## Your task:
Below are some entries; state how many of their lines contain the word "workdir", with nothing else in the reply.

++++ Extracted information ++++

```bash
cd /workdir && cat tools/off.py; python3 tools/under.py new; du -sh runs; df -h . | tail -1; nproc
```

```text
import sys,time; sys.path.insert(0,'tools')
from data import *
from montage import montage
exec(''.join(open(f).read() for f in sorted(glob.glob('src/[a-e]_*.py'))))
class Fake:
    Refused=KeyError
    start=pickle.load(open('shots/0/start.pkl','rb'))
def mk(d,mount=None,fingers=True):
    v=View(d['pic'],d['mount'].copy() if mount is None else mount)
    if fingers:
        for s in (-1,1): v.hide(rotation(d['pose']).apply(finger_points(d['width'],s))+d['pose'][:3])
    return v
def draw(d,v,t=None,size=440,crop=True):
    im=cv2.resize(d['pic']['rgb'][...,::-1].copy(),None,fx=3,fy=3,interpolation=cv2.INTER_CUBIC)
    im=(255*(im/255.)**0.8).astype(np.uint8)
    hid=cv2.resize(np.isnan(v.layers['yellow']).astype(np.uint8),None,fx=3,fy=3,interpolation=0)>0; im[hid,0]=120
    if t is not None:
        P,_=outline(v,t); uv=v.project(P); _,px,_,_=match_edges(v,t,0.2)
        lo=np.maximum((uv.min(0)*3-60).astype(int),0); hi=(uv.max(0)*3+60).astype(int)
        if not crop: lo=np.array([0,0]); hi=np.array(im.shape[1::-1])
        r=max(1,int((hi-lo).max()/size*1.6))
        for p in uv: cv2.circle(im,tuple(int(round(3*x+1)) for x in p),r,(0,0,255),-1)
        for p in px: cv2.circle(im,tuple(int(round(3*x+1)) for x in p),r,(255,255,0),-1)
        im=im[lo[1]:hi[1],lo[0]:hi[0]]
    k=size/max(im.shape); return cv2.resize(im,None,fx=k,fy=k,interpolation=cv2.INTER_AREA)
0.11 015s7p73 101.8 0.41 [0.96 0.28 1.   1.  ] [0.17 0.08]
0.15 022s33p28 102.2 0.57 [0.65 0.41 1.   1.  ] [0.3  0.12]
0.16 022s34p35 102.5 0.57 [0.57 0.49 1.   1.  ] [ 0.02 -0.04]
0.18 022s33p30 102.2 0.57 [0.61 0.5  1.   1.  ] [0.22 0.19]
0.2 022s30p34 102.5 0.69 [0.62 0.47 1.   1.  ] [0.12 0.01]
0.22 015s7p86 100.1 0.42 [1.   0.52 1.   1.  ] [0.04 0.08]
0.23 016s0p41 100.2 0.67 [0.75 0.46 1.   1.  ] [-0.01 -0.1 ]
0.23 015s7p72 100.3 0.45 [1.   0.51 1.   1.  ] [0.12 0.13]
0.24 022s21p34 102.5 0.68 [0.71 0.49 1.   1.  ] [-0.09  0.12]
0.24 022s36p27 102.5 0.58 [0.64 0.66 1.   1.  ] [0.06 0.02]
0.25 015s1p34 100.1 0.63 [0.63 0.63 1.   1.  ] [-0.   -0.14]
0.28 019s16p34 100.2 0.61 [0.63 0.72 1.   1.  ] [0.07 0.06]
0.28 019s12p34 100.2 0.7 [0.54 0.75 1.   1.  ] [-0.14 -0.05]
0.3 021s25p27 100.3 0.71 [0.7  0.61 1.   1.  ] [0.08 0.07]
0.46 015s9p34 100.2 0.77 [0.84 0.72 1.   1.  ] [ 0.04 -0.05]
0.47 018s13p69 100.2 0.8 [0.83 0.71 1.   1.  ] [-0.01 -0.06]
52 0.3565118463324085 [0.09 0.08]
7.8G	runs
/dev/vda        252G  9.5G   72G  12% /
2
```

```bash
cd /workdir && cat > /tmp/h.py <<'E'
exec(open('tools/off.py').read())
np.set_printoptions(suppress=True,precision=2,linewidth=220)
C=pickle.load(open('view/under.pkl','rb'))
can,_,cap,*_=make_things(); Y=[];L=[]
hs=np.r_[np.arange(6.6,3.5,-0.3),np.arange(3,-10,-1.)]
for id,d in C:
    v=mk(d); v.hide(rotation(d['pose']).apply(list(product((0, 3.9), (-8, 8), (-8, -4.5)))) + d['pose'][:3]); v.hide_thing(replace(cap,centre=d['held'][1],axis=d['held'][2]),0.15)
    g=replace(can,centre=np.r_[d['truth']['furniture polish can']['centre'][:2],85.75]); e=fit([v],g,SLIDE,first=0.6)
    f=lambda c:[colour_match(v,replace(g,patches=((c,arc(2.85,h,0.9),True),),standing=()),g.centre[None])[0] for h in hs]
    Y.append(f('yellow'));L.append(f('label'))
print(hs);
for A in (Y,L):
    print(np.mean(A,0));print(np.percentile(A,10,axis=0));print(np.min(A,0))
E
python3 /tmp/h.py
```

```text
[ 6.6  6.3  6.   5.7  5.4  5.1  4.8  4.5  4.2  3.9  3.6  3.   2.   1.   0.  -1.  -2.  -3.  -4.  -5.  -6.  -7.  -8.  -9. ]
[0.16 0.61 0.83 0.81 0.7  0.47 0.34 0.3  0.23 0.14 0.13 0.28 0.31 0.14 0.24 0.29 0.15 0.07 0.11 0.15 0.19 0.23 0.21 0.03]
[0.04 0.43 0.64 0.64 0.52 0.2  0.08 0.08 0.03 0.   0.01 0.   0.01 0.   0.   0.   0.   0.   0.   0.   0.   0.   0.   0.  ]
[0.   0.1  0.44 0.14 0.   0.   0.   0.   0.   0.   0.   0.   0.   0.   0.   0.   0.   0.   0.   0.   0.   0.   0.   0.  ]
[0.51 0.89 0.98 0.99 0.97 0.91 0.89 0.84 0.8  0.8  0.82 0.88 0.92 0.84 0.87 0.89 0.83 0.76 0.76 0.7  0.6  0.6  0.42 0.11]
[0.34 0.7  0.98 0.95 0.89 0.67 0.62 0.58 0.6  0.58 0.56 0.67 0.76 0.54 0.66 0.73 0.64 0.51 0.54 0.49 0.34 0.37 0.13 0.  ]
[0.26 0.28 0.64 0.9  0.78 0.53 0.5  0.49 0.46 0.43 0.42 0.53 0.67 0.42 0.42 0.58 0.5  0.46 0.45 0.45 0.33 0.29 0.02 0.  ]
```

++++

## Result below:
2